Sabendo que estava sendo observada, fez o caminho até a casa da amiga, porém algumas ruas antes, quando já não estava sob a vigilância do pai, deu a volta e entrou na enorme floresta que enfeitava os jardins daqueles que viviam na concentração.

Encontrou com alguns duendes brincando e depois de lhes entregar algumas pedras e bugigangas para evitar ser incomodada, prosseguiu seu caminho até o lugar secreto que havia encontrado dias antes.

A floresta era gigante e separada por zonas. Não era permitido entrar em qualquer uma, já que de acordo às regras de conduta, eram perigosas e poderiam colocar em risco a todos. Segundo os criadores das regras, os Antigos, ali haviam lugares enfeitiçados pelas Bruxas de Fogo, outros lugares continham monstros que lhe arrancariam a cabeça e você nem perceberia e alguns lugares eles simplesmente baniram o acesso, sem dar maiores explicações.
Yosun sabia as regras de cor, o que não entendia, era porque não podia explorar um lugar aparentemente inofensivo, de modo que sem medo, caminhou pelo lugar que se começava a se transformar de belo a macabro, ignorando todos os sinais que gritavam que ela poderia realmente estar em perigo.
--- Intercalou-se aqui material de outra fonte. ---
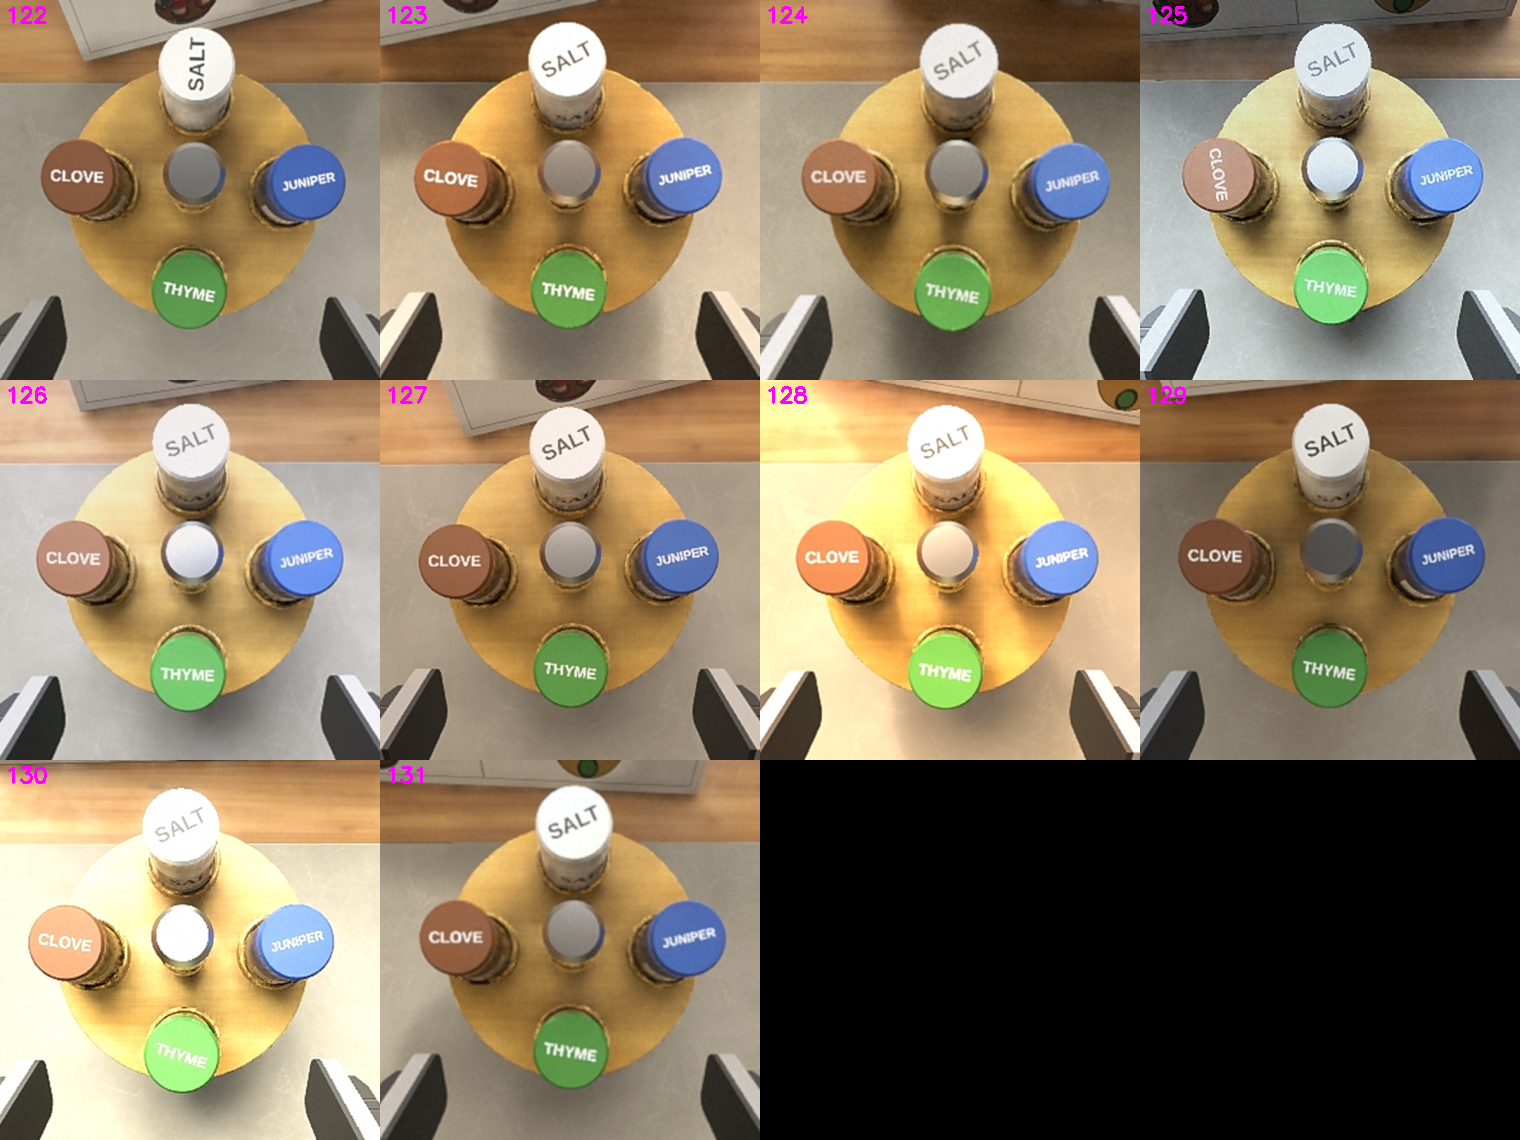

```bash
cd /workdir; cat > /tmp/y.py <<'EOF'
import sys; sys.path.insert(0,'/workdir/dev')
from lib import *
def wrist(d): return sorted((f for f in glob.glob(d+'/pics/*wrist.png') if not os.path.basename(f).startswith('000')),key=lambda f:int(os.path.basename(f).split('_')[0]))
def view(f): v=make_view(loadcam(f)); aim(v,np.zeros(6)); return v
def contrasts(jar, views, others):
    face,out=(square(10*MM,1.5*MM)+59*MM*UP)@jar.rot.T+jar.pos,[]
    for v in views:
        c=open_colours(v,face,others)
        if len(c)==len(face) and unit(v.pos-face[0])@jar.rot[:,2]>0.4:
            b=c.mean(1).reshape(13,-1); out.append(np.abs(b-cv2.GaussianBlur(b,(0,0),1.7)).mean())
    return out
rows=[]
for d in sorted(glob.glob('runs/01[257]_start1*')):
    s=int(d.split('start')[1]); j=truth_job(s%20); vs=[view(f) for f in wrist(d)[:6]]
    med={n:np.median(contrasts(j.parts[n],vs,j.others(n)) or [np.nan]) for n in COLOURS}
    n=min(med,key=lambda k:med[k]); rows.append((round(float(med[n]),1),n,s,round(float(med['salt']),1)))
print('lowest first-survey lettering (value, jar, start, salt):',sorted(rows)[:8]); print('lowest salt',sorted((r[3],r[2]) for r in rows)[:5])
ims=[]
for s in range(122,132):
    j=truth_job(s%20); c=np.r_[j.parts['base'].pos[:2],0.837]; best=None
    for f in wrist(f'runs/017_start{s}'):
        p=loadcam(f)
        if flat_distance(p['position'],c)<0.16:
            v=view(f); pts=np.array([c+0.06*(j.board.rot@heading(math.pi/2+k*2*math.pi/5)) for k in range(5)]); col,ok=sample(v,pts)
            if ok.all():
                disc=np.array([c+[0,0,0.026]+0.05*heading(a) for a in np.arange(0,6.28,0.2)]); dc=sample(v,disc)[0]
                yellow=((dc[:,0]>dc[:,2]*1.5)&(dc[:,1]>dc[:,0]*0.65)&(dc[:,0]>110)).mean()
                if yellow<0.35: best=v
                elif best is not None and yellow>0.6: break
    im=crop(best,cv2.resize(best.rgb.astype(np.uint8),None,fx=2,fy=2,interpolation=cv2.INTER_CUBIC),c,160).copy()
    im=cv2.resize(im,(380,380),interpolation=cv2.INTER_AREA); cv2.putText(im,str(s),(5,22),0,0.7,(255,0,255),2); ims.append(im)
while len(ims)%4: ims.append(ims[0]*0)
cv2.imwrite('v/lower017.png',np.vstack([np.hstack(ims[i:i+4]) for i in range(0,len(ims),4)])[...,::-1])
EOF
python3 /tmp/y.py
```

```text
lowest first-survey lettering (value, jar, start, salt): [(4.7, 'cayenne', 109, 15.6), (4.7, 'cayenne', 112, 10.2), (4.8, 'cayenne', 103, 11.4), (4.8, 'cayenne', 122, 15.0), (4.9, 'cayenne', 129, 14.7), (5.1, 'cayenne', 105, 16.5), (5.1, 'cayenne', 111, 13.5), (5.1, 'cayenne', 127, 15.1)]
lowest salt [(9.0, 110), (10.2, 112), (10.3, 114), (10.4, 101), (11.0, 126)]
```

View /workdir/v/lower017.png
A garotinha estava concentrada apenas em encontrar o ser que pensava haver visto.

O chão que antes era coberto por flores de todas as cores, havia adquirido uma tonalidade negra, lodosa, morta.

Seus passos se detiveram por apenas alguns segundos, ao perceber aquilo, mas sua determinação era maior que todo e qualquer medo. Olhando em volta e constatando que estava completamente perdida, decidiu não se alterar. A solução era fazer o caminho contrário, assim encontraria a saída de volta. Ou pelo menos era o que pensava.

Conforme caminhava, percebia que ficava ainda mais perdida. No que havia se metido? Seu pai ficaria furioso quando ela não voltasse na hora correta.
Procurou por algo ou alguém que pudesse ajudá-la, mas como pensava, estava completamente sozinha. Seu coração palpitava tão forte, que no completo silêncio da floresta, podia escutar o eco dos batimentos cardíacos. De repente tudo à sua redor começou a dar voltas, e aquele som foi ficando cada vez mais forte se transformando em um zumbido dentro da sua cabeça, tão forte que em um momento ela estava em pé e no outro estava caída no chão, desacordada.